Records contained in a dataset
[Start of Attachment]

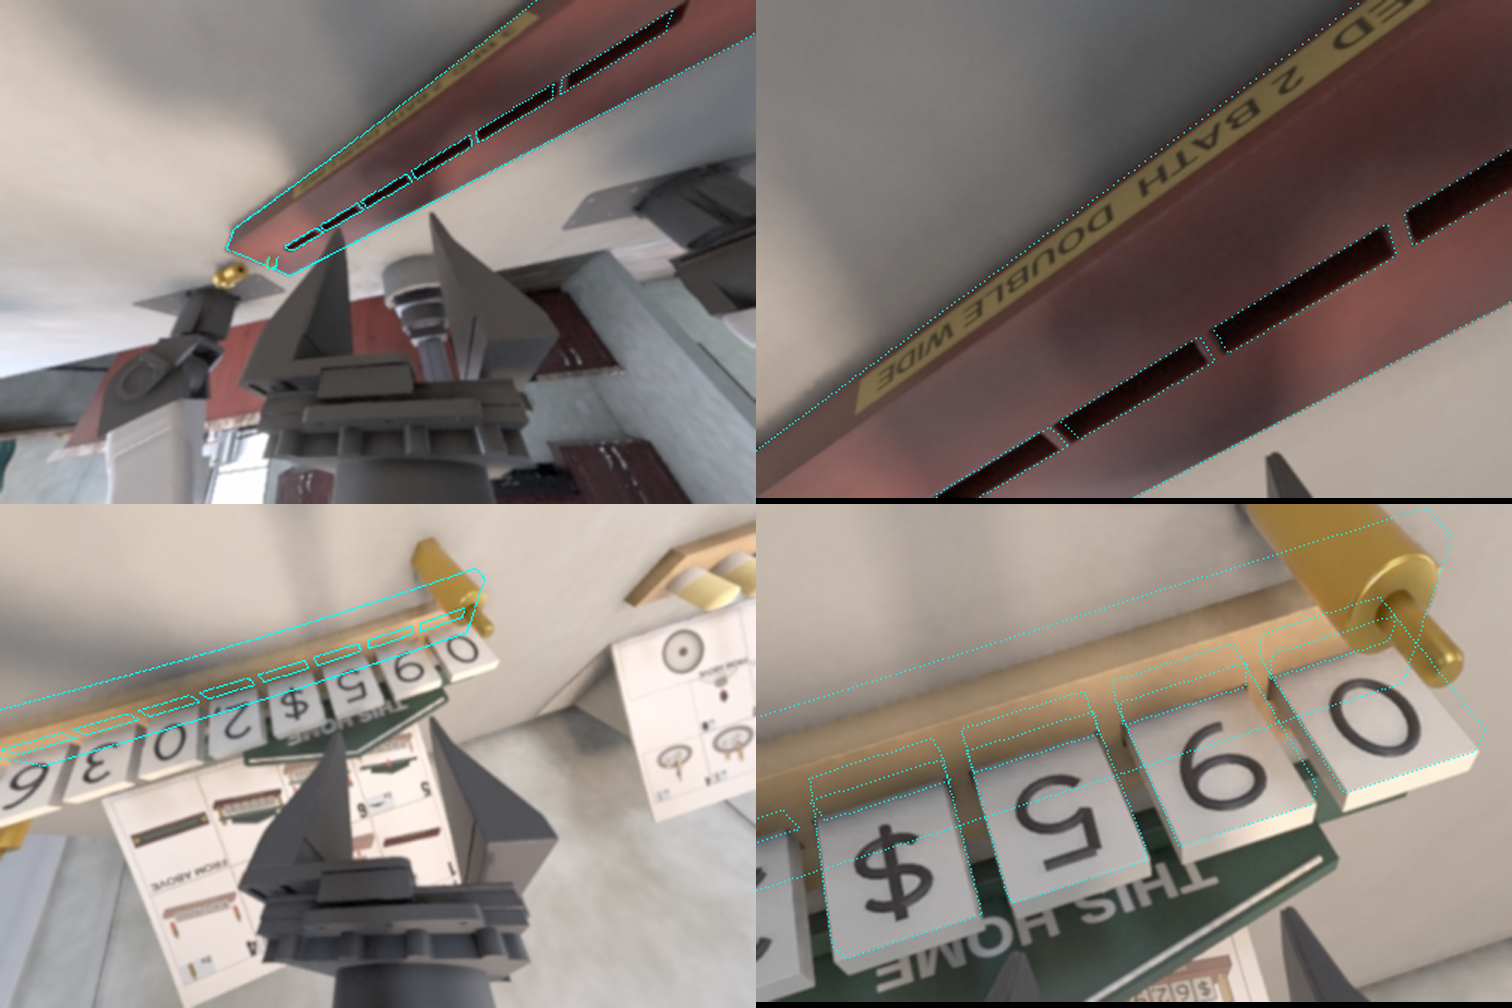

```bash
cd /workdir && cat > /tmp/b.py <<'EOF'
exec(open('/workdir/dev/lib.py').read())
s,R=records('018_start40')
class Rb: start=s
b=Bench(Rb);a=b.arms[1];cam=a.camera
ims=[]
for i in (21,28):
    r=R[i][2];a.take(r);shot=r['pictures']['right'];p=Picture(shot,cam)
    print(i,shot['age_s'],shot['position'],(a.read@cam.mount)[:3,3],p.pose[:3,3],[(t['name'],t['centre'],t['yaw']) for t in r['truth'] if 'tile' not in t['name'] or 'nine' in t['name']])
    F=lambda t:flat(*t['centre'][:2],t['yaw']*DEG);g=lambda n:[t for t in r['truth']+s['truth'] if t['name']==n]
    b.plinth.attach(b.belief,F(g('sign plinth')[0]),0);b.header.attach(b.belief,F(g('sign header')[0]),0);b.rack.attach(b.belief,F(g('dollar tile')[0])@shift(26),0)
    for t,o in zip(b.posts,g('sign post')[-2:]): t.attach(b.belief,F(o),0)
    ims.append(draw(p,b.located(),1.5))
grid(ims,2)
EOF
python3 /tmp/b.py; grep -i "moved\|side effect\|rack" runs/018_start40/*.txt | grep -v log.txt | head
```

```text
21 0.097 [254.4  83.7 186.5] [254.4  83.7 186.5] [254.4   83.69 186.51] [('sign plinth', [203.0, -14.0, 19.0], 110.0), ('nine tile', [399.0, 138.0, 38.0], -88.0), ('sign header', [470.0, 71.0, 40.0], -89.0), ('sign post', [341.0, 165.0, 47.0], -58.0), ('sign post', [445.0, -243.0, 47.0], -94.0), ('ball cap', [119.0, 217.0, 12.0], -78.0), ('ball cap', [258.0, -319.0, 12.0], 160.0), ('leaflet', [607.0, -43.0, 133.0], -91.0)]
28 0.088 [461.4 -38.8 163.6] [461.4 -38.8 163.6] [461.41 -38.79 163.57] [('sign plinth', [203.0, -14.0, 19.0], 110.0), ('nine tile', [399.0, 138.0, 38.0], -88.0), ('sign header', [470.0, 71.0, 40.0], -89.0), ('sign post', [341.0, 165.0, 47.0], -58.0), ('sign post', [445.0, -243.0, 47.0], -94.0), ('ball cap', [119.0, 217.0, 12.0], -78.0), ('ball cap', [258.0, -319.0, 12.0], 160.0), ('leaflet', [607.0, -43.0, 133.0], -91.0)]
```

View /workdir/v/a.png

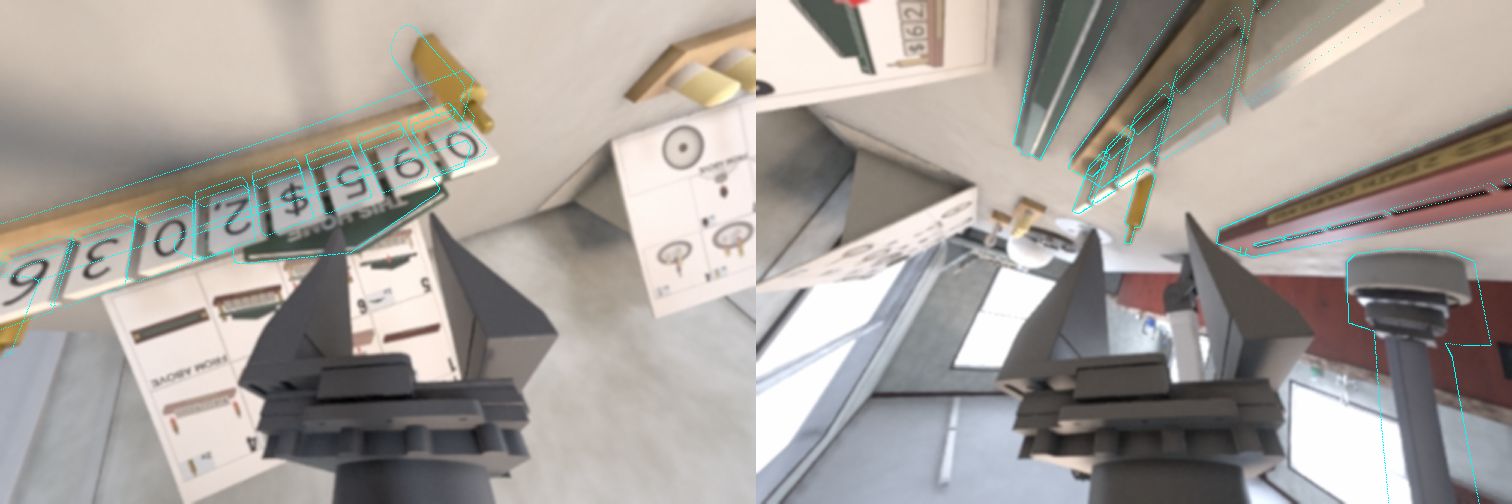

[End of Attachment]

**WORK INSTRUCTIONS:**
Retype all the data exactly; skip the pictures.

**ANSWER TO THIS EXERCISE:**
```bash
cd /workdir && cat > /tmp/b.py <<'EOF'
exec(open('/workdir/dev/lib.py').read())
s,R=records('018_start40')
class Rb: start=s
b=Bench(Rb);a=b.arms[1];cam=a.camera
ims=[]
for i in (21,28):
    r=R[i][2];a.take(r);shot=r['pictures']['right'];p=Picture(shot,cam)
    print(i,shot['age_s'],shot['position'],(a.read@cam.mount)[:3,3],p.pose[:3,3],[(t['name'],t['centre'],t['yaw']) for t in r['truth'] if 'tile' not in t['name'] or 'nine' in t['name']])
    F=lambda t:flat(*t['centre'][:2],t['yaw']*DEG);g=lambda n:[t for t in r['truth']+s['truth'] if t['name']==n]
    b.plinth.attach(b.belief,F(g('sign plinth')[0]),0);b.header.attach(b.belief,F(g('sign header')[0]),0);b.rack.attach(b.belief,F(g('dollar tile')[0])@shift(26),0)
    for t,o in zip(b.posts,g('sign post')[-2:]): t.attach(b.belief,F(o),0)
    ims.append(draw(p,b.located(),1.5))
grid(ims,2)
EOF
python3 /tmp/b.py; grep -i "moved\|side effect\|rack" runs/018_start40/*.txt | grep -v log.txt | head
```

```text
21 0.097 [254.4  83.7 186.5] [254.4  83.7 186.5] [254.4   83.69 186.51] [('sign plinth', [203.0, -14.0, 19.0], 110.0), ('nine tile', [399.0, 138.0, 38.0], -88.0), ('sign header', [470.0, 71.0, 40.0], -89.0), ('sign post', [341.0, 165.0, 47.0], -58.0), ('sign post', [445.0, -243.0, 47.0], -94.0), ('ball cap', [119.0, 217.0, 12.0], -78.0), ('ball cap', [258.0, -319.0, 12.0], 160.0), ('leaflet', [607.0, -43.0, 133.0], -91.0)]
28 0.088 [461.4 -38.8 163.6] [461.4 -38.8 163.6] [461.41 -38.79 163.57] [('sign plinth', [203.0, -14.0, 19.0], 110.0), ('nine tile', [399.0, 138.0, 38.0], -88.0), ('sign header', [470.0, 71.0, 40.0], -89.0), ('sign post', [341.0, 165.0, 47.0], -58.0), ('sign post', [445.0, -243.0, 47.0], -94.0), ('ball cap', [119.0, 217.0, 12.0], -78.0), ('ball cap', [258.0, -319.0, 12.0], 160.0), ('leaflet', [607.0, -43.0, 133.0], -91.0)]
```

View /workdir/v/a.png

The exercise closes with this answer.